HELSINKI — Researchers are examining how artificial intelligence technologies could support a planned Chinese mission to the boundaries of the solar system, according to a new paper.
Artificial intelligence can help with the unique challenges of missions to the edge of the solar system, according to the paper, which include an unknown environment, complex mission dynamics, diverse scientific payloads, uncertain exploration targets, long detection distances and long communication delays with limited data rates.
AI can enhance autonomy and reduce dependence on Earth through assisting data processing, autonomous perception and decision-making and efficient computing, according to authors from institutions including the Beijing Institute of Technology (BIT), China’s Deep Space Exploration Laboratory (DSEL), and the Shanghai Academy of Spaceflight Technology (SAST). The paper was published in the Journal of Deep Space Exploration.
Chinese space officials have previously stated that a mission to the head and tail of the heliosphere is being considered, with the aim of reaching a distance of 100 astronomical units (with 1 AU equivalent to the average Sun-Earth distance) by 2049. A longer-term goal is to reach a distance of 1,000 AU by the end of the century.

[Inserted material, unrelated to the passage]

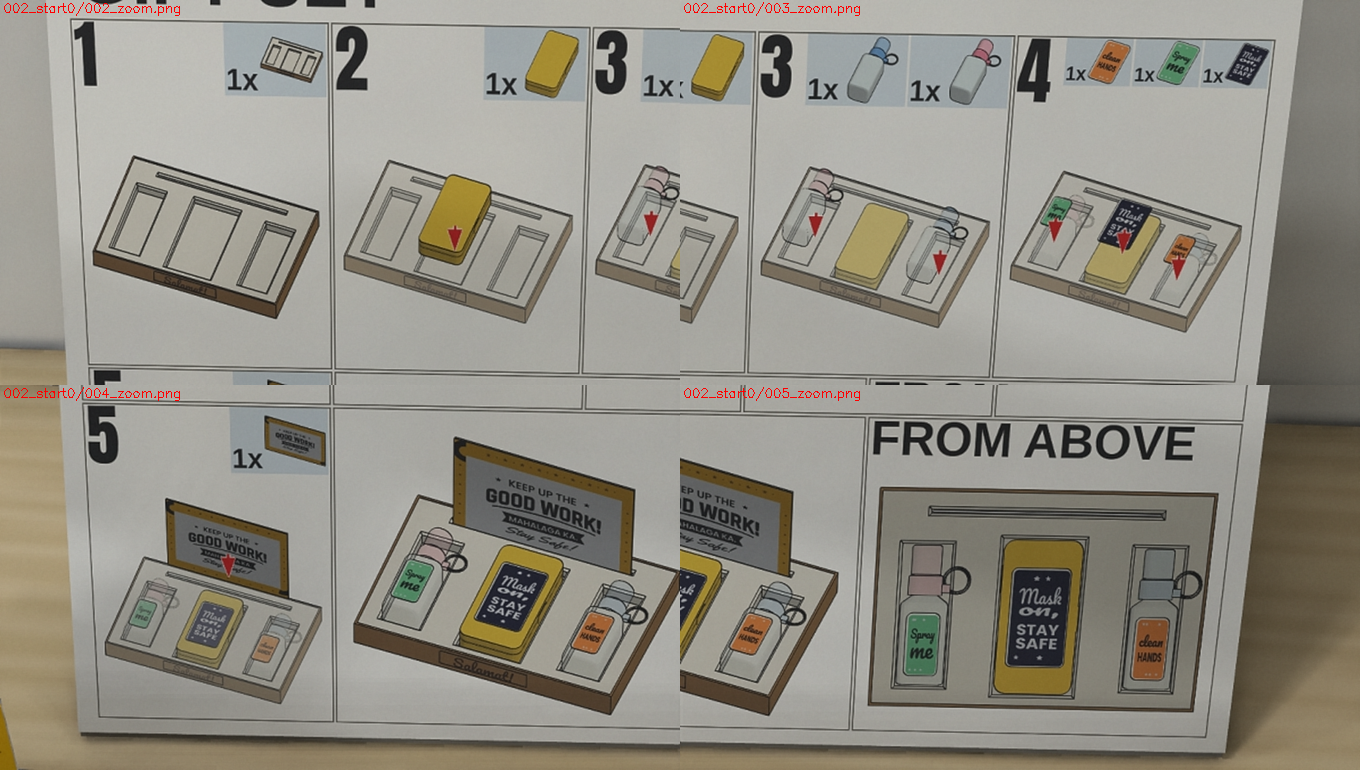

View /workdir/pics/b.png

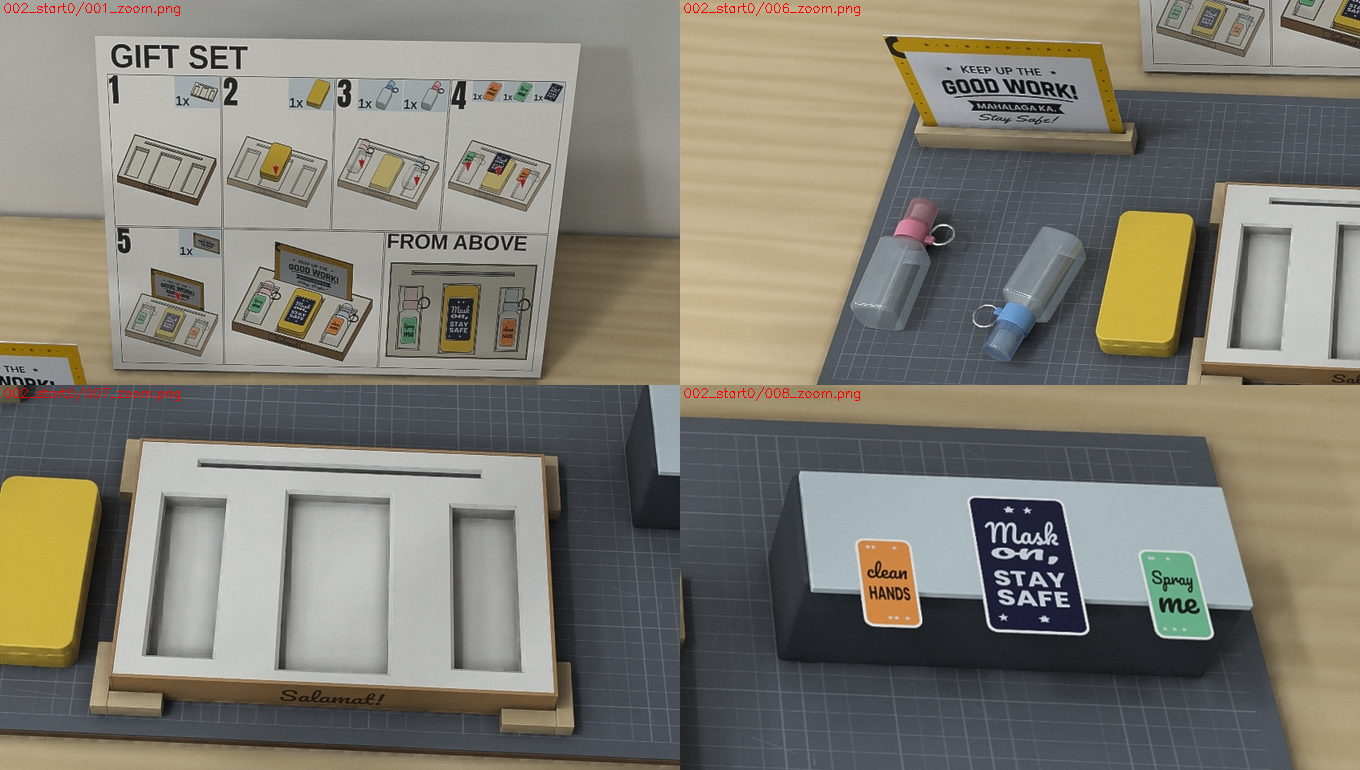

The mission, according to previous reports, would see the pair of radioisotope thermoelectric generator-powered spacecraft journey towards the head and tail of the heliosphere, using flybys of Jupiter and potentially visiting other planets and Kuiper belt objects in the outer solar system. Science goals include studying interplanetary dust, the interstellar medium, and phenomena such as Anomalous Cosmic Rays and the “hydrogen wall” at the boundary of the solar system and interstellar space. Tentative payloads include a range of optical cameras, dust and particle analyzers, a spectrometer and magnetometer.
The China National Space Administration officially organized and launched the demonstration of the implementation plan for a solar system boundary exploration project in 2020, and plans to study the mission were included in China’s most recent space white paper in 2021. Solar system boundary exploration was noted in a long-term space science roadmap published in October.
There have, however, been few official updates on the mission. The paper, published in late 2024, provides a somewhat indirect update along with a glimpse into planning for the mission. China has used AI in space in a limited manner previously, for example in the recent Chang’e-6 mission sample return mission. A micro rover used AI to take an image of the lander on the far side of the moon. It is also expected to be used for rovers on the future Chang’e-8 lunar south pole mission. NASA has also used AI in space exploration, for example embedded in the Perseverance Mars rover.
AI for solar system boundary exploration
Artificial Intelligence could play a crucial role in China’s plans for solar system boundary exploration, according to the papers, enhancing spacecraft autonomy and reducing reliance on Earth-based control.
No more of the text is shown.